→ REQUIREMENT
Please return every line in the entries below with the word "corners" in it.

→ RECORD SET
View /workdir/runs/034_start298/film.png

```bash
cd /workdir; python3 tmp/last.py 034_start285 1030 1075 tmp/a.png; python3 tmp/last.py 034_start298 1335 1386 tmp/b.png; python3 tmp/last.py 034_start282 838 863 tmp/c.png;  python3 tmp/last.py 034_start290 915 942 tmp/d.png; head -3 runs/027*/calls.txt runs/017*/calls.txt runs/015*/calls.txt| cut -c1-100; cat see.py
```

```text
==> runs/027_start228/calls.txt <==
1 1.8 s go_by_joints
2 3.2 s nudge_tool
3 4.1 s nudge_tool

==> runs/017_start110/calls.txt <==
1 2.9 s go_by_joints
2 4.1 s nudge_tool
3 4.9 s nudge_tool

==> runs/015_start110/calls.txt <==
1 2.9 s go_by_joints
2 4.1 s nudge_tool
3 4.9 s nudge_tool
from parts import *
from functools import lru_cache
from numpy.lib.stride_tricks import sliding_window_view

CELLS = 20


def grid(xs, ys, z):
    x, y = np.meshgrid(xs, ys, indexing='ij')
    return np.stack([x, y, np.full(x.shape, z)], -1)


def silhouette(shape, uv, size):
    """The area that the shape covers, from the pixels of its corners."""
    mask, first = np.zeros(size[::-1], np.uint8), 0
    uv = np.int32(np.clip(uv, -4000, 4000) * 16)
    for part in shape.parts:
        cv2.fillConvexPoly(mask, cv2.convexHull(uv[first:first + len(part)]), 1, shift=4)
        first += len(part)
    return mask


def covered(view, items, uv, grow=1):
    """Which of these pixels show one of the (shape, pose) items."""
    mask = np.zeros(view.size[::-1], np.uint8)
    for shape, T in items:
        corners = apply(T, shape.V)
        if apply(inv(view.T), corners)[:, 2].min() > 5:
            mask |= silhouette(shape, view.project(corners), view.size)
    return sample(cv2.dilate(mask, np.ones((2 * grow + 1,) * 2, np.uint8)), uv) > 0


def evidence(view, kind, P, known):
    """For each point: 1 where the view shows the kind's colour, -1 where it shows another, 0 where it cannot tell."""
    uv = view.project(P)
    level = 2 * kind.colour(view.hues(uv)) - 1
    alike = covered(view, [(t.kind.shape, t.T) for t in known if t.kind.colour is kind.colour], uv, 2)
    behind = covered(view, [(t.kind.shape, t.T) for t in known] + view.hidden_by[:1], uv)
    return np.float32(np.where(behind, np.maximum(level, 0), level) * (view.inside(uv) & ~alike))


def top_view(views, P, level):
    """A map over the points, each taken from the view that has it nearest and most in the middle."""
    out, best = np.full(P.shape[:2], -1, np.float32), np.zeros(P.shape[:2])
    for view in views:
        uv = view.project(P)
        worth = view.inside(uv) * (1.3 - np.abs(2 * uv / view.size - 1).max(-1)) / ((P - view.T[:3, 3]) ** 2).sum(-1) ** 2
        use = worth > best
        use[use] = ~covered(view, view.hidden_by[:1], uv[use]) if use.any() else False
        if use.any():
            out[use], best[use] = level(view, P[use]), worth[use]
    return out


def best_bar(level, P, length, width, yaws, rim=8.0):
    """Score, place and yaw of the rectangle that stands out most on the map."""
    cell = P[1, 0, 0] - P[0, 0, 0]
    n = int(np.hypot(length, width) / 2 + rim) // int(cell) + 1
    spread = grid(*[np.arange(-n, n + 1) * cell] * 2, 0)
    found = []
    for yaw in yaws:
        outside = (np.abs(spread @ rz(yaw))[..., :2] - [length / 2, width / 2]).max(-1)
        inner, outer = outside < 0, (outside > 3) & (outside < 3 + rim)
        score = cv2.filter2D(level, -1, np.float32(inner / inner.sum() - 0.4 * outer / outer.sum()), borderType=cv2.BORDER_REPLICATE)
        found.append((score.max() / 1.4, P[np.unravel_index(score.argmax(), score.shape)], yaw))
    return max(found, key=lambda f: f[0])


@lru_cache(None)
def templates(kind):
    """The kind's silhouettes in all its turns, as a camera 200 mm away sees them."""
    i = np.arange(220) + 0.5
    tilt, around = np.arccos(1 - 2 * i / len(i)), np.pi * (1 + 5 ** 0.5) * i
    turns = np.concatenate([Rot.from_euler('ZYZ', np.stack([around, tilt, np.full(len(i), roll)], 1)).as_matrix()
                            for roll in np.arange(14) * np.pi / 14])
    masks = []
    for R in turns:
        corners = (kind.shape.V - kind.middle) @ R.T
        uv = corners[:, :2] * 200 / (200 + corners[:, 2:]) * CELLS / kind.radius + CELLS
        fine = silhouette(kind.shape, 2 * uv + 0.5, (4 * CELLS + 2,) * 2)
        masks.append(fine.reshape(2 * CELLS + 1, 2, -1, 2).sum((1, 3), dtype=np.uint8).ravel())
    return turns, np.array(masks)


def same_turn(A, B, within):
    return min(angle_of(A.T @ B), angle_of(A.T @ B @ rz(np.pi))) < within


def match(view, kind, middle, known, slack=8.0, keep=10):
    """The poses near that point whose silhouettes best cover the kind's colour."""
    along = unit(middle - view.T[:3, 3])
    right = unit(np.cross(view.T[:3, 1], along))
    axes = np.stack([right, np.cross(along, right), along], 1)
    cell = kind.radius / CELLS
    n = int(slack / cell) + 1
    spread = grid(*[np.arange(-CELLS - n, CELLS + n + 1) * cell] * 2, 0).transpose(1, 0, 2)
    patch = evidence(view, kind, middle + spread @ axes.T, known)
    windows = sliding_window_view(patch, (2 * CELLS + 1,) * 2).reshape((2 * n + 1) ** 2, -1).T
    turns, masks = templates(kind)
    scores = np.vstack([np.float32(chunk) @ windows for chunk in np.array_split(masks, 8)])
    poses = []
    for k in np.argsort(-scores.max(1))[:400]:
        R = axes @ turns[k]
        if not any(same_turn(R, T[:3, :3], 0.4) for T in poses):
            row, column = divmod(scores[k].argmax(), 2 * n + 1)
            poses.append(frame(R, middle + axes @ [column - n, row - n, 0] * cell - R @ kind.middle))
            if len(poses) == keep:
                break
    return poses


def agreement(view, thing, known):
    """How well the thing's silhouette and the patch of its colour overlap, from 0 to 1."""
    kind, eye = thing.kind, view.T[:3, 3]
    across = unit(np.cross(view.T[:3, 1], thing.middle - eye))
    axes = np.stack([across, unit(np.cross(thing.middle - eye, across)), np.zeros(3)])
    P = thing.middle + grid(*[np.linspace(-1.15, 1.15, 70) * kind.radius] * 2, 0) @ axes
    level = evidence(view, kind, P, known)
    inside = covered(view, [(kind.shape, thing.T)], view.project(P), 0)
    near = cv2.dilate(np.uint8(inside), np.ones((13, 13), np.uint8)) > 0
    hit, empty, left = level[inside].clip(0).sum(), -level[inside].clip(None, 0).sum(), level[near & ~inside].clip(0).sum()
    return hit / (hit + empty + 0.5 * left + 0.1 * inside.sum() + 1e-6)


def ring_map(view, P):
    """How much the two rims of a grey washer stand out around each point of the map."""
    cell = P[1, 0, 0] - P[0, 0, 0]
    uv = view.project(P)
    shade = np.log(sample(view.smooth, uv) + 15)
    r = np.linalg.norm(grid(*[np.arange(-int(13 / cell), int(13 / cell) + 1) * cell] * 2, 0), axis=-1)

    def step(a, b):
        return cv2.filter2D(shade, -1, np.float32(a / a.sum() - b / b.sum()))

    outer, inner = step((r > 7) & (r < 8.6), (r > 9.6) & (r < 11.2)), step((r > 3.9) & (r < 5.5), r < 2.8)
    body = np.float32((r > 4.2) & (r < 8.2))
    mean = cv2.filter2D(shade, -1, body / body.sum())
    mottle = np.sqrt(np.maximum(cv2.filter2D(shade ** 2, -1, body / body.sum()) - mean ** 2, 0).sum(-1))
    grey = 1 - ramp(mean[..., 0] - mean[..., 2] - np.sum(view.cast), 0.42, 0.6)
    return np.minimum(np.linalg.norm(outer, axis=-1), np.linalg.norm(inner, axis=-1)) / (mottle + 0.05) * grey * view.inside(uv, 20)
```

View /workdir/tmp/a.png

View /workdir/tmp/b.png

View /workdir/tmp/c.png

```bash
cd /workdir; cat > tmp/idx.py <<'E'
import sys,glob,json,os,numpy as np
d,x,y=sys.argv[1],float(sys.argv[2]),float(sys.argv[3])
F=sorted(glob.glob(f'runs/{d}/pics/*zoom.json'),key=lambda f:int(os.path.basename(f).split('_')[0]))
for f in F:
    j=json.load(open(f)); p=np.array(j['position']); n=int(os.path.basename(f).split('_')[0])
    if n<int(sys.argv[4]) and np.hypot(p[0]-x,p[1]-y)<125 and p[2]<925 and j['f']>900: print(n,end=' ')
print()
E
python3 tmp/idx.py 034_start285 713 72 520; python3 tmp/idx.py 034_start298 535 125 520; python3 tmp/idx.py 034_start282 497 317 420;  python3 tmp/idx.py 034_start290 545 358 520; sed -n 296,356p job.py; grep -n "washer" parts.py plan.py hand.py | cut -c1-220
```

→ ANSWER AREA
    """The area that the shape covers, from the pixels of its corners."""
        corners = apply(T, shape.V)
        if apply(inv(view.T), corners)[:, 2].min() > 5:
            mask |= silhouette(shape, view.project(corners), view.size)
        corners = (kind.shape.V - kind.middle) @ R.T
        uv = corners[:, :2] * 200 / (200 + corners[:, 2:]) * CELLS / kind.radius + CELLS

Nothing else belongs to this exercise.